Increasingly it is recognised that there is a natural evolutionary cycle in industries that work to improve safety. Initially, the reaction is to respond to the highly visible forms of harm. Just as the early focus in aviation was on reducing common mechanical failure where simple checks and maintenance can prevent errors occurring, in health care we have tended to focus on the most prominent harms to patients – MRSA, falls, pressure ulcers – where relatively simple interventions at the point of care reduce the likelihood of harm.

However, just as aviation moved to more sophisticated methods for reducing risk – anticipatory approaches, communications and human factors training to create safer conditions – so too must healthc are move beyond a focus on specific harms to creating a context for safe care. The Danish safety academic Eric Hollangel refers to this as moving from 'safety 1' to 'safety 2'.

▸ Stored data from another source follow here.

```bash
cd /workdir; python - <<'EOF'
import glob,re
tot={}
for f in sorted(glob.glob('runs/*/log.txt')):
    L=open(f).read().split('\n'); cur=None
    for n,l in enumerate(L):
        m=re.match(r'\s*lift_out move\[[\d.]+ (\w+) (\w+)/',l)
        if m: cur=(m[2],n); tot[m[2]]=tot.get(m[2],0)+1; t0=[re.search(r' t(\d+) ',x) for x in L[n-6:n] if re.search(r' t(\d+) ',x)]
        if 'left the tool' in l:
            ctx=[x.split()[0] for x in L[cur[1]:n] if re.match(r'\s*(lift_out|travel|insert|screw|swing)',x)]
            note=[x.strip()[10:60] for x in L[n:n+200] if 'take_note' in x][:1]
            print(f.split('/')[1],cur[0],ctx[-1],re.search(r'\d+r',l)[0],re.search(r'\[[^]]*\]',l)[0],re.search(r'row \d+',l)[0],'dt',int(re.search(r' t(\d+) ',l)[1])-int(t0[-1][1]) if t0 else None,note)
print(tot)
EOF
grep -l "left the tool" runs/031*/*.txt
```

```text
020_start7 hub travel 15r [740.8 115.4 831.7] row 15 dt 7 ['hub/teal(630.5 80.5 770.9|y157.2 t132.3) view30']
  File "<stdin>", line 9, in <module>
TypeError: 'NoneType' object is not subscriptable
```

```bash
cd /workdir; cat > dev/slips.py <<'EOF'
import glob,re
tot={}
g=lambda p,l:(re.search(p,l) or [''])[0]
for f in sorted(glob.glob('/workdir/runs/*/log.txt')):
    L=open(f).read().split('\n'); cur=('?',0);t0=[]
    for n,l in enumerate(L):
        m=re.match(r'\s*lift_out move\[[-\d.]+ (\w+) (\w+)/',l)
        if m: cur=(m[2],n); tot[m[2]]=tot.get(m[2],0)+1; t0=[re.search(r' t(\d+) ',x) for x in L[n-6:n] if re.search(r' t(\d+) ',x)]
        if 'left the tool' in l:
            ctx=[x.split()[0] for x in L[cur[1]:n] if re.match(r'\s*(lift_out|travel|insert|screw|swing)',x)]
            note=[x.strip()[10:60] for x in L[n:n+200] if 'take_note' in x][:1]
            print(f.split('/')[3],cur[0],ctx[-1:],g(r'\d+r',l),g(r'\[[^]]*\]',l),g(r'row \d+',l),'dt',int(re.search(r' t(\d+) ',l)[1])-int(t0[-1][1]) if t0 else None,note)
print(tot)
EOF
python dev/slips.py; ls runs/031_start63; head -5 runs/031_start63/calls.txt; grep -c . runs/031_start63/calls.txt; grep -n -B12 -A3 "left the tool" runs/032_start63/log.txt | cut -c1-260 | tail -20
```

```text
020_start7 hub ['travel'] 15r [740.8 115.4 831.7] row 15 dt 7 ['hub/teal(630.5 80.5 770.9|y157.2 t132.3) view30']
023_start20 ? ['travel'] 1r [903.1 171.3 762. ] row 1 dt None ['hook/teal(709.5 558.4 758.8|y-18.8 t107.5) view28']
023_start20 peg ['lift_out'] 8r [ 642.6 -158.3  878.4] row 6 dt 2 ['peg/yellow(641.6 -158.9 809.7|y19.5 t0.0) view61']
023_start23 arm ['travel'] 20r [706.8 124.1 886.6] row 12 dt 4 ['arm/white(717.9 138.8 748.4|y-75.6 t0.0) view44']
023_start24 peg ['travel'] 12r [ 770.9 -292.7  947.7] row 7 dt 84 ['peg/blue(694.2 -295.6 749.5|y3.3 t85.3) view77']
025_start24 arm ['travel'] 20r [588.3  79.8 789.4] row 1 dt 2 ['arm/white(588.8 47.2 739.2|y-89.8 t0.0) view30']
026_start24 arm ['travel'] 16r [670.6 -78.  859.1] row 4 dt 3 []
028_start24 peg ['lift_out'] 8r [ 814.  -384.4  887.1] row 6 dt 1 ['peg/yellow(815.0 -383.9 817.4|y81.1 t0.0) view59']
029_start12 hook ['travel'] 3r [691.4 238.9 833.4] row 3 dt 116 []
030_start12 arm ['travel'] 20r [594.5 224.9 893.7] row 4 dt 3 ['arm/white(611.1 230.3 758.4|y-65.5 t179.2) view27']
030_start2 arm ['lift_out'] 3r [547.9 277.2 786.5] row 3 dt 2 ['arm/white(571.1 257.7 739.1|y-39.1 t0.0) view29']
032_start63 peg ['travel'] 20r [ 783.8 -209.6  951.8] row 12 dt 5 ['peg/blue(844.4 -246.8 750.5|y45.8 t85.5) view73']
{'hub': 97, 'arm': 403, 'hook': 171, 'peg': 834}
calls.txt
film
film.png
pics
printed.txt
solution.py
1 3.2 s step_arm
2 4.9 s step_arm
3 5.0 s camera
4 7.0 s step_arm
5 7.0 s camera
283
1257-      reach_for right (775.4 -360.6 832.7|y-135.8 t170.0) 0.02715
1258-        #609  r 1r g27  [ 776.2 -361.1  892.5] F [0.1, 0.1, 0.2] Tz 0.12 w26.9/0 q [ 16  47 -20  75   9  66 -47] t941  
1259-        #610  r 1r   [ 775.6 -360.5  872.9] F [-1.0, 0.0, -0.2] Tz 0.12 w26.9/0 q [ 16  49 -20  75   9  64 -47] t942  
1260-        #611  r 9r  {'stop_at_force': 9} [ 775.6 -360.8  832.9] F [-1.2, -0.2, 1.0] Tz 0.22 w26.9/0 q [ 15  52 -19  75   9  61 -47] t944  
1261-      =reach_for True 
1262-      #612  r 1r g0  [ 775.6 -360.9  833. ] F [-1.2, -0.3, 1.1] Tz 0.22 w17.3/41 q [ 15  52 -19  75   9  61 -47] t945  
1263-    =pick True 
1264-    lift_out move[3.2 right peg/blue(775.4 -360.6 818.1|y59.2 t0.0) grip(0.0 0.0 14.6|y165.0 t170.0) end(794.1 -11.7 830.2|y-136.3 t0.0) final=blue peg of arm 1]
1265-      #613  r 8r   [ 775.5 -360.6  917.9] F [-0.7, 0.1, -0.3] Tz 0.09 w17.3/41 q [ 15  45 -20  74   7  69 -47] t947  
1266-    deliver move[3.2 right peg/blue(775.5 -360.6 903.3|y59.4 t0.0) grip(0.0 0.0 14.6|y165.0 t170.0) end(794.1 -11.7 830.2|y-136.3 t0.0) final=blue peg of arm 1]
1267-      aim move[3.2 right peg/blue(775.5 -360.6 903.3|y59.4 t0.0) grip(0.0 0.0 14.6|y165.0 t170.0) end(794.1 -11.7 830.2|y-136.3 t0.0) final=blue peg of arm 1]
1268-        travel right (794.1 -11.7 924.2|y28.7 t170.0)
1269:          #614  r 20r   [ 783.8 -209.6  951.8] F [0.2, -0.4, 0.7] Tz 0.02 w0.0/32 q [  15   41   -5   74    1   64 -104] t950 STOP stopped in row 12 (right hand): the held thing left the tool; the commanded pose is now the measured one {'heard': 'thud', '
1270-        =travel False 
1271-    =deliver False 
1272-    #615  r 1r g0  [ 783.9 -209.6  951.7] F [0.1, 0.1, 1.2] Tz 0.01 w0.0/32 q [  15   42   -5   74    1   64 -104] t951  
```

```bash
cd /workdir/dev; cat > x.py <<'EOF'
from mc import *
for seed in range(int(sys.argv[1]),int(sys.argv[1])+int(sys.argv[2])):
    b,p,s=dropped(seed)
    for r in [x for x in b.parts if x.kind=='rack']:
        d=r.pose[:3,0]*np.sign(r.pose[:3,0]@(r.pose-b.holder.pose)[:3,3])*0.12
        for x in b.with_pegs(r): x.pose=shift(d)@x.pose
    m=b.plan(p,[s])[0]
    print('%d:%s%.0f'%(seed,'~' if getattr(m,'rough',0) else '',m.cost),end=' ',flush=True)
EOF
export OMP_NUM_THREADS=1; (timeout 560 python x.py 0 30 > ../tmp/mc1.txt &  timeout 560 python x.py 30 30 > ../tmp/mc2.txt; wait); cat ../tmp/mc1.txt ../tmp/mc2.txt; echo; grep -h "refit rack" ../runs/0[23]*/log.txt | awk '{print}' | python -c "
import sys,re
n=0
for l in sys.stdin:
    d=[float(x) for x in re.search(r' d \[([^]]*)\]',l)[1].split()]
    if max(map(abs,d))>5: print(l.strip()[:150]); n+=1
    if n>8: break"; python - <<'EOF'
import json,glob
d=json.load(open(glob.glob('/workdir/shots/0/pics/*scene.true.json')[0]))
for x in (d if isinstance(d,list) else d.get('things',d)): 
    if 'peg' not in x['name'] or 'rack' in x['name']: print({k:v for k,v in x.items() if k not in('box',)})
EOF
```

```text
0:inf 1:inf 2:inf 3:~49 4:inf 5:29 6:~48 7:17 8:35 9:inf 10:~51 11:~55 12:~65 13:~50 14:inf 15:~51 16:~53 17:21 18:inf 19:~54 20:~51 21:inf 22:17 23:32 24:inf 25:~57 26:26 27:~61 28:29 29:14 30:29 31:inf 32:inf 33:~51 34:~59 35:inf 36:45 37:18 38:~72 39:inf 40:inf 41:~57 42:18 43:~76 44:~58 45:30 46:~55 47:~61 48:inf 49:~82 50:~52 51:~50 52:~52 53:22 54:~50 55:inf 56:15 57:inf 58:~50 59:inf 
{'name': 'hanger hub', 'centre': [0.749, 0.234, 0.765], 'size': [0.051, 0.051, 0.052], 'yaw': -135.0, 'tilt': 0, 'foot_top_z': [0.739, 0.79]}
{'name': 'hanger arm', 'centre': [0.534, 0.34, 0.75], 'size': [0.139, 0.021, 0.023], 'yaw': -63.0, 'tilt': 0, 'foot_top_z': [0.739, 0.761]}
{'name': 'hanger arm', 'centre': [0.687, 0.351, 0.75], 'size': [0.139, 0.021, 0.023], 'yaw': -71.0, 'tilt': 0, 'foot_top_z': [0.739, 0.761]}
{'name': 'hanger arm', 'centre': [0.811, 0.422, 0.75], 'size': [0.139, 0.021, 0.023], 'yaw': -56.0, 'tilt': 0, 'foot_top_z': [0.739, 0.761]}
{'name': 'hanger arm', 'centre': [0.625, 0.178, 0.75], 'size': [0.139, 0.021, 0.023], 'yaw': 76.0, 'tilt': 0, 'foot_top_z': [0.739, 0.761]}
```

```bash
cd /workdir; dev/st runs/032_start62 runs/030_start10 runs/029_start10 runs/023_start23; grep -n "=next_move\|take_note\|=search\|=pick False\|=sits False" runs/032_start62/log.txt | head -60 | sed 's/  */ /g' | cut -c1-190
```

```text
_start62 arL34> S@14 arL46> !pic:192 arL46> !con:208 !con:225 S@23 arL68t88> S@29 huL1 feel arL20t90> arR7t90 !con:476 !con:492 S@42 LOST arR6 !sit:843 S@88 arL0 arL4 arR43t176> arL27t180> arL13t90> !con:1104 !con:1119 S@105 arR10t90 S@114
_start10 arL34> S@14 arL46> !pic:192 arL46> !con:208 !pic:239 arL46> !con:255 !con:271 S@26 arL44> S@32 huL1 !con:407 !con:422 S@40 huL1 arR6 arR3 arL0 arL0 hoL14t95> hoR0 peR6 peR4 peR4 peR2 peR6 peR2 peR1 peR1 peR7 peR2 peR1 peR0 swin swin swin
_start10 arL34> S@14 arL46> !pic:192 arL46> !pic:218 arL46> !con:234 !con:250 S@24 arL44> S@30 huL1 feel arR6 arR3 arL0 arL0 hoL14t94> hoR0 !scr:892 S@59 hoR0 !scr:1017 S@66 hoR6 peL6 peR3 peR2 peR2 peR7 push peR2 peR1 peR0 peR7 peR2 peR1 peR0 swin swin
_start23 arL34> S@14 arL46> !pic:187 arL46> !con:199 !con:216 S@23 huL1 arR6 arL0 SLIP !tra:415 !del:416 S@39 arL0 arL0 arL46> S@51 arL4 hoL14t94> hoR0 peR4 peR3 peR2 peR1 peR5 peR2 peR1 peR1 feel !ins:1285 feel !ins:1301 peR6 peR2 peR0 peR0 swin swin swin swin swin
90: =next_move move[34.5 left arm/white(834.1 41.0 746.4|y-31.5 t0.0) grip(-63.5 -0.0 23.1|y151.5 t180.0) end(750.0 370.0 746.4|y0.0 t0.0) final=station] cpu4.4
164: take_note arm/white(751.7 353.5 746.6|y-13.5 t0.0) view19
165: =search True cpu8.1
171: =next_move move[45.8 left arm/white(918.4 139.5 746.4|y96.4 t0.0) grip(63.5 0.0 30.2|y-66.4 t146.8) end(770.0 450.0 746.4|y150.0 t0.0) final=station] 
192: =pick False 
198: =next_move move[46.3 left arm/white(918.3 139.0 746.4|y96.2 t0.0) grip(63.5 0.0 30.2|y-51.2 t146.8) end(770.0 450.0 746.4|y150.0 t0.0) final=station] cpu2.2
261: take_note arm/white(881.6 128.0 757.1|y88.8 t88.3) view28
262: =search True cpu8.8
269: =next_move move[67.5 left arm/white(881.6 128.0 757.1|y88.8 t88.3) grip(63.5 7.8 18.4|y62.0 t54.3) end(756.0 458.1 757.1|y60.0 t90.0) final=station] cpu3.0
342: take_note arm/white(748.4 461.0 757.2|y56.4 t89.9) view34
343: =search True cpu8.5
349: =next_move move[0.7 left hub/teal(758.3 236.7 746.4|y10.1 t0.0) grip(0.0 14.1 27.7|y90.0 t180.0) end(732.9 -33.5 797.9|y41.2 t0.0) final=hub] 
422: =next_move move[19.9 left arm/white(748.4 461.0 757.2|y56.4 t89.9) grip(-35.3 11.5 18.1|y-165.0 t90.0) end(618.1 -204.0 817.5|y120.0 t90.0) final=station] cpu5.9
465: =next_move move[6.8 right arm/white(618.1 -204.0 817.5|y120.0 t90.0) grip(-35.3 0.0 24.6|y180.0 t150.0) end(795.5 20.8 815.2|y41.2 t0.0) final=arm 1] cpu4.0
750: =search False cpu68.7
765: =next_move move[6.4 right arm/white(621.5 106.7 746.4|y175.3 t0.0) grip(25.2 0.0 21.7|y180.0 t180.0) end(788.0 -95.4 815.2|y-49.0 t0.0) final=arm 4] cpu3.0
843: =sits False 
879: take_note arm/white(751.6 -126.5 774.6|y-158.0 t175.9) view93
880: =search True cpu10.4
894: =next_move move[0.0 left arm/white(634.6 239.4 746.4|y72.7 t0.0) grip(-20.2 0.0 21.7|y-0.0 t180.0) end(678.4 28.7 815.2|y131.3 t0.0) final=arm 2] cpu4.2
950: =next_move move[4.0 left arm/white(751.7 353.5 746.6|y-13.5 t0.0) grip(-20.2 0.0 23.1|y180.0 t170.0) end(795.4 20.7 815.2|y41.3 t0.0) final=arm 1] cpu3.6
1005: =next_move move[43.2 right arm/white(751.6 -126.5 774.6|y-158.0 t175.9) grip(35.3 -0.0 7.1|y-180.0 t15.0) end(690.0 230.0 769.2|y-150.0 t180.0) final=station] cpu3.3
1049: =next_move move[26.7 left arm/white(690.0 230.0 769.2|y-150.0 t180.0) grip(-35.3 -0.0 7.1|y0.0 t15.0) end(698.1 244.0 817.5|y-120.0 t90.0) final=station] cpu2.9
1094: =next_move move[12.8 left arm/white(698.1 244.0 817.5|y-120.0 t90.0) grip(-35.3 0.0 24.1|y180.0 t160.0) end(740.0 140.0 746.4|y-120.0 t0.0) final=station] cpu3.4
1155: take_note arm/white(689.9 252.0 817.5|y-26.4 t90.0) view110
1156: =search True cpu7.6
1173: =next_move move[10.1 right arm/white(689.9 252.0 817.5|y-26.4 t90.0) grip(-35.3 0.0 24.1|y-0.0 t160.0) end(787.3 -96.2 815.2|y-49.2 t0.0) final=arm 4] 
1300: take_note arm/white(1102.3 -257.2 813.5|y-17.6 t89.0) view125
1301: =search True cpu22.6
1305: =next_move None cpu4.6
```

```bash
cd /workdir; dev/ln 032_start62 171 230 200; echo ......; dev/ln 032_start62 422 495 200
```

This shift can be seen in the work of the Foundation as we have moved from supporting reliable implementation of evidence-based interventions through our Safer Patients Initiative to reduce specific areas of harm, to a proactive approach that anticipates where systems may fail and putting in place systems that would mitigate this.

We have two main planks to this work. First, our Safer Clinical Systems programme, which tests a range of proactive techniques for identifying where the common hazards lie in clinical pathways. Teams have found the more systematic approach to diagnosing problems enlightening, enabling them to see where errors stem from and therefore treat the cause not the symptom.

Secondly, our work to measure and monitor patient safety sets out the need to move beyond measuring past harm as this is, ultimately, no indicator of the future. We’re expanding the focus to include process reliability, monitoring of factors affecting day-to-day operations, approaches to increase anticipation and preparedness and using all this intelligence in an integrated way. Our practical guide provides suggestions on how to put this approach into practice and we will be moving into the testing phase later this year.

We will continue to share our lessons, insights and tools emerging from this work through our patient safety resource centre.

As trusts consider whether they are ready to ‘Sign up to safety’ I urge them to consider first where they are on the safety journey. Are you at safety 1 or safety 2? Are you still facing the challenge of reducing the big areas of avoidable harm or are you starting to consider what it would mean to build a safety system in your organisation?

To conclude with a final observation from Don Berwick:

'The NHS in England can become the safest health care system in the world. That will require unified will, optimism, investment, and change. Everyone can and should help. And, it will require a culture firmly rooted in continual improvement. Rules, standards, regulations and enforcement have a place in the pursuit of quality, but they pale in potential compared to the power of pervasive and constant learning'.